Oh, well. A day at the library, and I withdraw my suggestion that is might be English in origin.
tom, as usual, nails it. It is racist in origin, but it does mean what starfish said-“thanks for nothing.”
And, to clear up the Mark Twain usage, he(Twain) uses a phrase in Sketches New and Old, published in 1865. Supposedly, a correspondent from California sent him a poem in which he refers to a preacher thusly-“The parson was among the whitest men I ever see”. If you read the poem, the context is that he was a straight-up, square-dealing type of guy. Not like those of a different color.

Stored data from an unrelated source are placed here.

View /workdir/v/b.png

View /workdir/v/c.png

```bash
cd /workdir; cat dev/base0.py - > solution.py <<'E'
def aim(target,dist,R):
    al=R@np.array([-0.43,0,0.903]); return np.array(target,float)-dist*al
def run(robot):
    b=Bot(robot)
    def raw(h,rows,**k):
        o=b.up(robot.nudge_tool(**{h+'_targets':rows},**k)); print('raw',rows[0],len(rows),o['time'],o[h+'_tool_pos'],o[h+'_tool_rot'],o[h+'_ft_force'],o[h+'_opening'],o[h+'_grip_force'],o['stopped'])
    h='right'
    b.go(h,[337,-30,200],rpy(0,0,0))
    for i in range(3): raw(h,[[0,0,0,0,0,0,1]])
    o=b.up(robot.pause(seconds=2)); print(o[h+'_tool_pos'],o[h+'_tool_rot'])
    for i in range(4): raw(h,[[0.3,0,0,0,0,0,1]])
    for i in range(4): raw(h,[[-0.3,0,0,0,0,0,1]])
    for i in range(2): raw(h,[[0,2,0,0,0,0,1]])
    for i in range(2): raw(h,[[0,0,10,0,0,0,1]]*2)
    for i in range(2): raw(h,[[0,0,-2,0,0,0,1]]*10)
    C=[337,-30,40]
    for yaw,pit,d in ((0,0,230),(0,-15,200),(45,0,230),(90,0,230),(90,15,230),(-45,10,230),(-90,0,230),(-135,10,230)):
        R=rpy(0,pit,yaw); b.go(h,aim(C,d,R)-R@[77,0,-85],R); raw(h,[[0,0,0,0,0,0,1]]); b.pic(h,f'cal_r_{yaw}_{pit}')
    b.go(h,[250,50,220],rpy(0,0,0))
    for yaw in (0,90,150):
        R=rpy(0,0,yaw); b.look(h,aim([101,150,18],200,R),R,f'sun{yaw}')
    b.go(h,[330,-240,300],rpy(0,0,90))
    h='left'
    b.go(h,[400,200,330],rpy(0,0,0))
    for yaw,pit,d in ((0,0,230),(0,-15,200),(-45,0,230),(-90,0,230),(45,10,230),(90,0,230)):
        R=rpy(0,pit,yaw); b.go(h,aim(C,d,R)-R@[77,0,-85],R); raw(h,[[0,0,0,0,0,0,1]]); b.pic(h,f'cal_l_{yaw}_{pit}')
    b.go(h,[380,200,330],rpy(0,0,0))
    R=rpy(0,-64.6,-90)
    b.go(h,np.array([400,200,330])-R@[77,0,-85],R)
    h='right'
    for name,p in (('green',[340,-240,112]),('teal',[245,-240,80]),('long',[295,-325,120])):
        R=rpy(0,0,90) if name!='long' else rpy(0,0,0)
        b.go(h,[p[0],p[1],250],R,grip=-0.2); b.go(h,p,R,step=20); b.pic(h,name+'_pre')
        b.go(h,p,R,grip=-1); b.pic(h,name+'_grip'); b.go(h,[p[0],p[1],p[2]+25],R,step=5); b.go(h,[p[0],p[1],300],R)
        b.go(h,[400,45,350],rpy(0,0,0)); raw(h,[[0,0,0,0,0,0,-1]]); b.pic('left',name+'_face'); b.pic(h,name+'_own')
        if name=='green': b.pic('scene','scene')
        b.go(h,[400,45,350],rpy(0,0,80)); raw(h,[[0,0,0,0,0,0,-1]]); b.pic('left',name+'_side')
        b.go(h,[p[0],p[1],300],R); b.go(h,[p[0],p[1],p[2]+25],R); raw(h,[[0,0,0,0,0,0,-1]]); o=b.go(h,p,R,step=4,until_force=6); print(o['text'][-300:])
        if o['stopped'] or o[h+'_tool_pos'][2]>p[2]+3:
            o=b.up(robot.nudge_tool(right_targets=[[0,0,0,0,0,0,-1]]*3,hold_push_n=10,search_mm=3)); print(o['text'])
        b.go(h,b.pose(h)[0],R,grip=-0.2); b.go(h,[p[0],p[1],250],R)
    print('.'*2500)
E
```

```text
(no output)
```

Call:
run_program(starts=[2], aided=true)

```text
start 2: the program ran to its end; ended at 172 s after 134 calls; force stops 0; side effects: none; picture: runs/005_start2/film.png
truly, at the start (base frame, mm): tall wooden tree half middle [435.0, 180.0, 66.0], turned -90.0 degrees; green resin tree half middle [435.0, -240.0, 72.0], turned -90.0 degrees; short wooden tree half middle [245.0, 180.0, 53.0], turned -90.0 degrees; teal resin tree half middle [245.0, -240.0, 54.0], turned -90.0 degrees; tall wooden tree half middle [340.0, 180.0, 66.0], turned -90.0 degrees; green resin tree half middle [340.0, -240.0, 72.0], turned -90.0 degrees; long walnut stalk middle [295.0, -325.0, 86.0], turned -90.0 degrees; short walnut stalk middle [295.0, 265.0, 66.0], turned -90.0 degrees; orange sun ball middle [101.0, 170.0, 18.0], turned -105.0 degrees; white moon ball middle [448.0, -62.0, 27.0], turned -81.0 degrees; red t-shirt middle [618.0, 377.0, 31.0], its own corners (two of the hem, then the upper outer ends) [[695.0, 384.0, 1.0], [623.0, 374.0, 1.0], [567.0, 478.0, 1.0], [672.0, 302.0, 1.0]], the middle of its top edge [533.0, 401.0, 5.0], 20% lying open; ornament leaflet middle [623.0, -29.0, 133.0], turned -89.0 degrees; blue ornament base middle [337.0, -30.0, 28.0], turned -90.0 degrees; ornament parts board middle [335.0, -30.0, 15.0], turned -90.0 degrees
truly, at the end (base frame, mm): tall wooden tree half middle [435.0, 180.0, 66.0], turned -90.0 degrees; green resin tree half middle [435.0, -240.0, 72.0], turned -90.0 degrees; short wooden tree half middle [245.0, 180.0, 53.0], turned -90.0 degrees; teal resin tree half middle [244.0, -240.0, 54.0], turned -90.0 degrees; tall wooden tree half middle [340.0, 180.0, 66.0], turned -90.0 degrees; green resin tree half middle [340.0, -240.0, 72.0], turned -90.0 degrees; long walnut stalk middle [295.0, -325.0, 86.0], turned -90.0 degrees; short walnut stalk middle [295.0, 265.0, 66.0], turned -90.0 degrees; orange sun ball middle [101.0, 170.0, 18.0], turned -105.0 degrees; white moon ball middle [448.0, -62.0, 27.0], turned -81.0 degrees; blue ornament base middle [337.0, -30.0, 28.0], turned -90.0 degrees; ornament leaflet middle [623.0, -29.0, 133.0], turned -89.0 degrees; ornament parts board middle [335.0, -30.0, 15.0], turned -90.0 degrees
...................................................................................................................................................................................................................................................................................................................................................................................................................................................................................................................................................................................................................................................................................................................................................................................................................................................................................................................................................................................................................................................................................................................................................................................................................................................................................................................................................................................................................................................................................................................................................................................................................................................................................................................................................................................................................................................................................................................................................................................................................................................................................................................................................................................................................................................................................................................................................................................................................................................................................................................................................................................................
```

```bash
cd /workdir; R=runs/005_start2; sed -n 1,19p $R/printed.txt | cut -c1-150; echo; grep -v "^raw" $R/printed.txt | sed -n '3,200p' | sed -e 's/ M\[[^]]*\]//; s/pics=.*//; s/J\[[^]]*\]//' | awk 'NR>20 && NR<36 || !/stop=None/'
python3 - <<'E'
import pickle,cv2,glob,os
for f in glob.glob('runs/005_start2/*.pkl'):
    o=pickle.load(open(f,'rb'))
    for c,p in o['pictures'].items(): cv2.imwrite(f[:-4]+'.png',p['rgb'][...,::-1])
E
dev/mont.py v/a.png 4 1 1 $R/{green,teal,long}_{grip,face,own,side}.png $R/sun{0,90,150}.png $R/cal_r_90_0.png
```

I grew up listening to thousands of hours of old radio shows( e.g. Allens Alley, Suspense, Lights Out , Jack Benny, Edger Bergen and Charlie McCarthy,Amos and Andy,The Shadow, Little Orphan Annie, Fibber Magee and Molly,The Lone Ranger,The Goldbergs,Gangbusters and so on) and I cannot recall having heard a comment like this. On what show(s) did you hear it? I know that broadly drawn racial (or racist) caricature were the norm, but I would be intrested to know the specific show.
thanks
[QUOTE=;829515]
In the book and movie The Eiger Sanction a very racist character says this to Clint Eastwood’s character, who is seeing a black woman at the time.
Clint decks him.
[/QUOTE]
And interestingly enough, Clint uses it (or rather Dirty Harry does) in The Enforcer.